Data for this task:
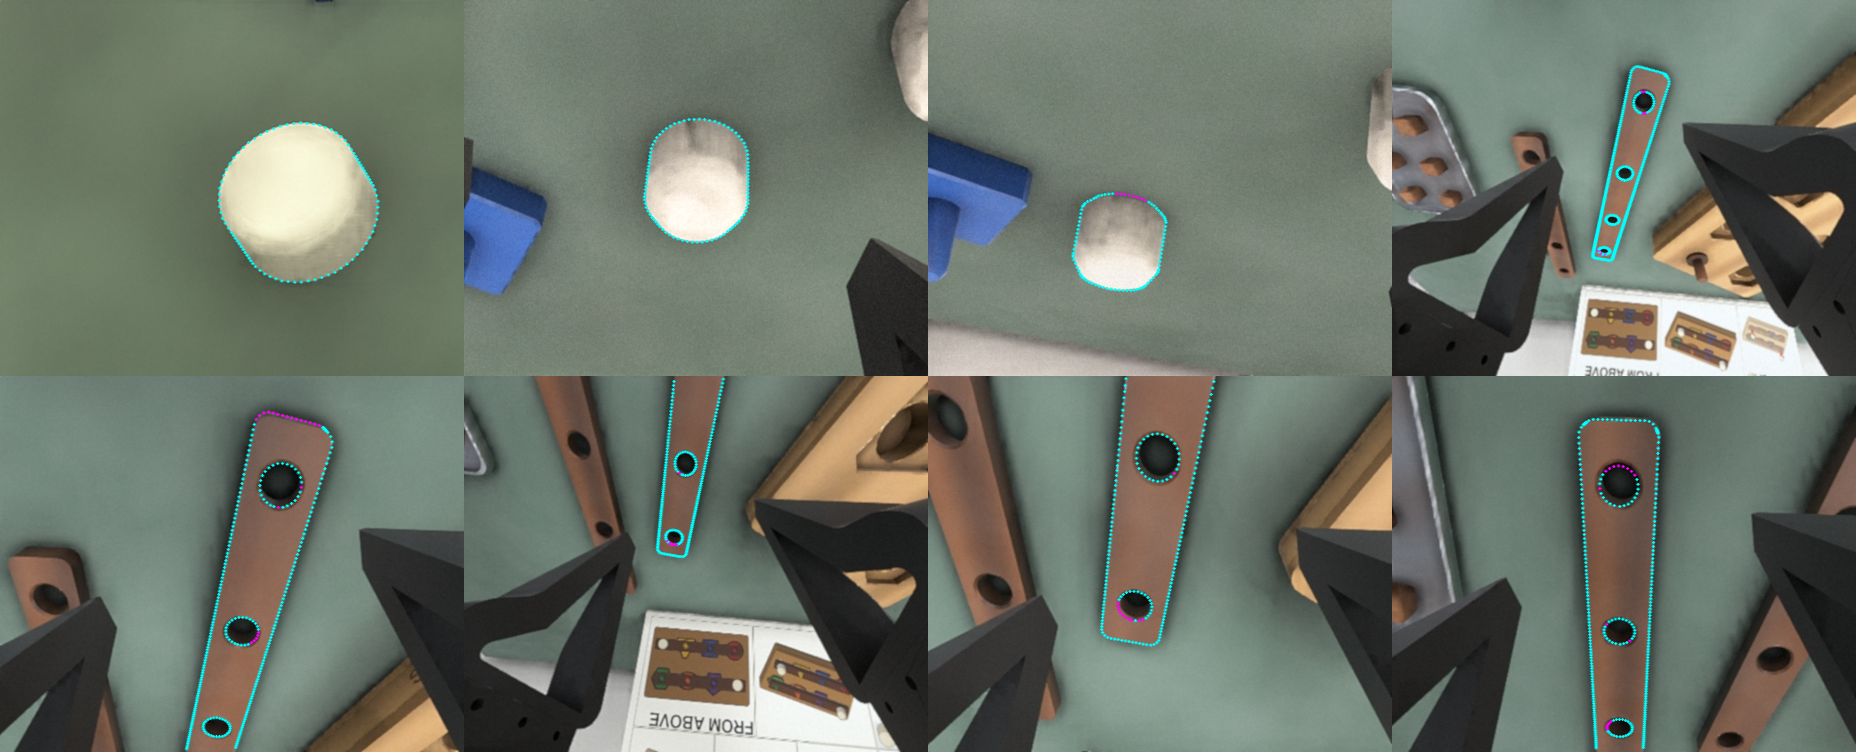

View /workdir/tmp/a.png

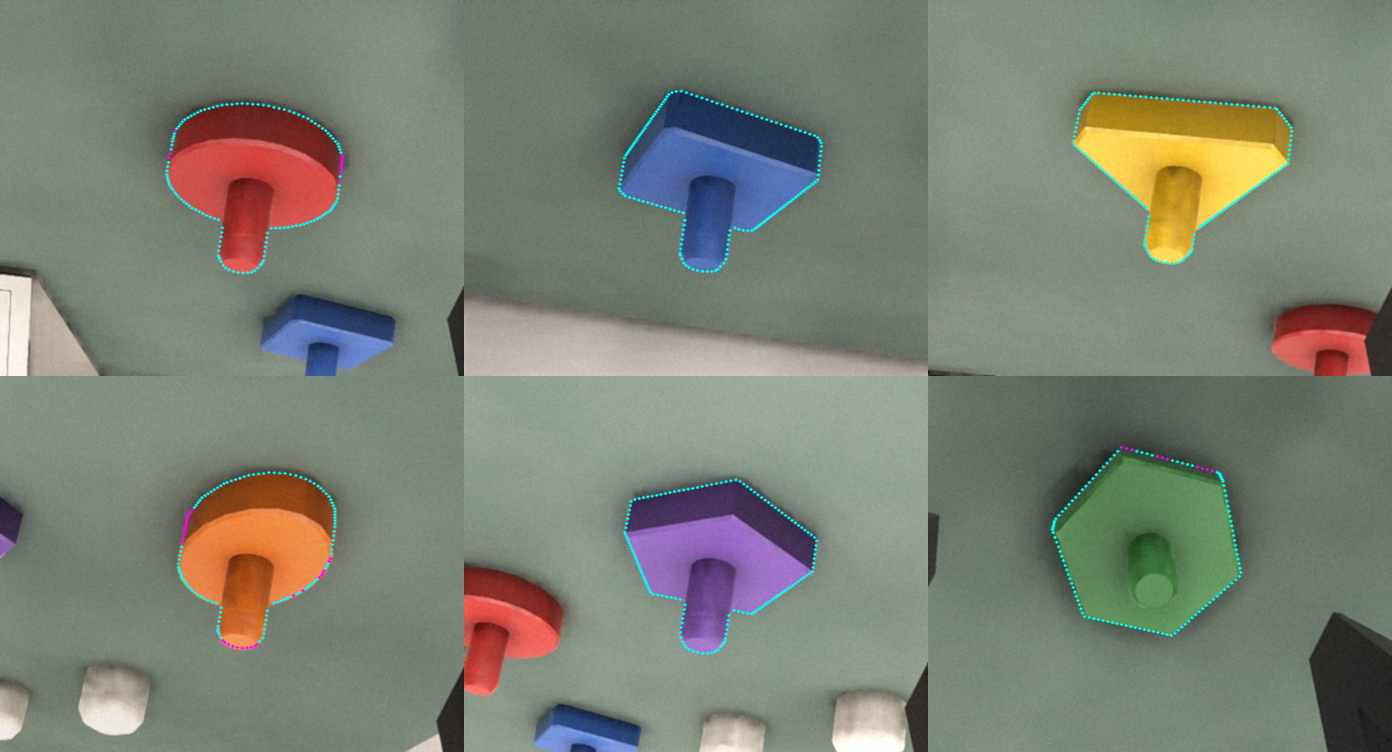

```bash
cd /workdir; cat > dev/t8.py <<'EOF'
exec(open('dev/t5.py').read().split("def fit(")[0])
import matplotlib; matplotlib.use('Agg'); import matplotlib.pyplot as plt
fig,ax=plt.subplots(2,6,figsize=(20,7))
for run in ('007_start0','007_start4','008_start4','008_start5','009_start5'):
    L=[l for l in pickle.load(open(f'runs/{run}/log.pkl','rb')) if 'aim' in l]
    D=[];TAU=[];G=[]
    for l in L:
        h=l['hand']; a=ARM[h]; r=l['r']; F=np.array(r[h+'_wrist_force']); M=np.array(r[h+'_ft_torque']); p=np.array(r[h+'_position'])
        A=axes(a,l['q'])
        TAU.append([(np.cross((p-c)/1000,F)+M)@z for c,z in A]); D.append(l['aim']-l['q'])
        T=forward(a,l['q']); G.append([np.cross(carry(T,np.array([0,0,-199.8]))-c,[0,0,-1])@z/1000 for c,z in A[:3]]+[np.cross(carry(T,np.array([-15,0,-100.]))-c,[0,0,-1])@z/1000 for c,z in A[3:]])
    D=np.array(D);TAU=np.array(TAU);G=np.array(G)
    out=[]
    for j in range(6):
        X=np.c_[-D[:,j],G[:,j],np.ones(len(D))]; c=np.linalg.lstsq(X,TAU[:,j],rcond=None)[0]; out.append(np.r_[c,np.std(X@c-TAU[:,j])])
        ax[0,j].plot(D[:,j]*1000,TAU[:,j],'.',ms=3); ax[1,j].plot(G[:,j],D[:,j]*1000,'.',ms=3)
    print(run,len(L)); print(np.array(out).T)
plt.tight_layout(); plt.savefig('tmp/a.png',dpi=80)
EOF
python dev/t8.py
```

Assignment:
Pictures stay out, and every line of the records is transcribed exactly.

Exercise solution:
View /workdir/tmp/a.png


```bash
cd /workdir; cat > dev/t8.py <<'EOF'
exec(open('dev/t5.py').read().split("def fit(")[0])
import matplotlib; matplotlib.use('Agg'); import matplotlib.pyplot as plt
fig,ax=plt.subplots(2,6,figsize=(20,7))
for run in ('007_start0','007_start4','008_start4','008_start5','009_start5'):
    L=[l for l in pickle.load(open(f'runs/{run}/log.pkl','rb')) if 'aim' in l]
    D=[];TAU=[];G=[]
    for l in L:
        h=l['hand']; a=ARM[h]; r=l['r']; F=np.array(r[h+'_wrist_force']); M=np.array(r[h+'_ft_torque']); p=np.array(r[h+'_position'])
        A=axes(a,l['q'])
        TAU.append([(np.cross((p-c)/1000,F)+M)@z for c,z in A]); D.append(l['aim']-l['q'])
        T=forward(a,l['q']); G.append([np.cross(carry(T,np.array([0,0,-199.8]))-c,[0,0,-1])@z/1000 for c,z in A[:3]]+[np.cross(carry(T,np.array([-15,0,-100.]))-c,[0,0,-1])@z/1000 for c,z in A[3:]])
    D=np.array(D);TAU=np.array(TAU);G=np.array(G)
    out=[]
    for j in range(6):
        X=np.c_[-D[:,j],G[:,j],np.ones(len(D))]; c=np.linalg.lstsq(X,TAU[:,j],rcond=None)[0]; out.append(np.r_[c,np.std(X@c-TAU[:,j])])
        ax[0,j].plot(D[:,j]*1000,TAU[:,j],'.',ms=3); ax[1,j].plot(G[:,j],D[:,j]*1000,'.',ms=3)
    print(run,len(L)); print(np.array(out).T)
plt.tight_layout(); plt.savefig('tmp/a.png',dpi=80)
EOF
python dev/t8.py
```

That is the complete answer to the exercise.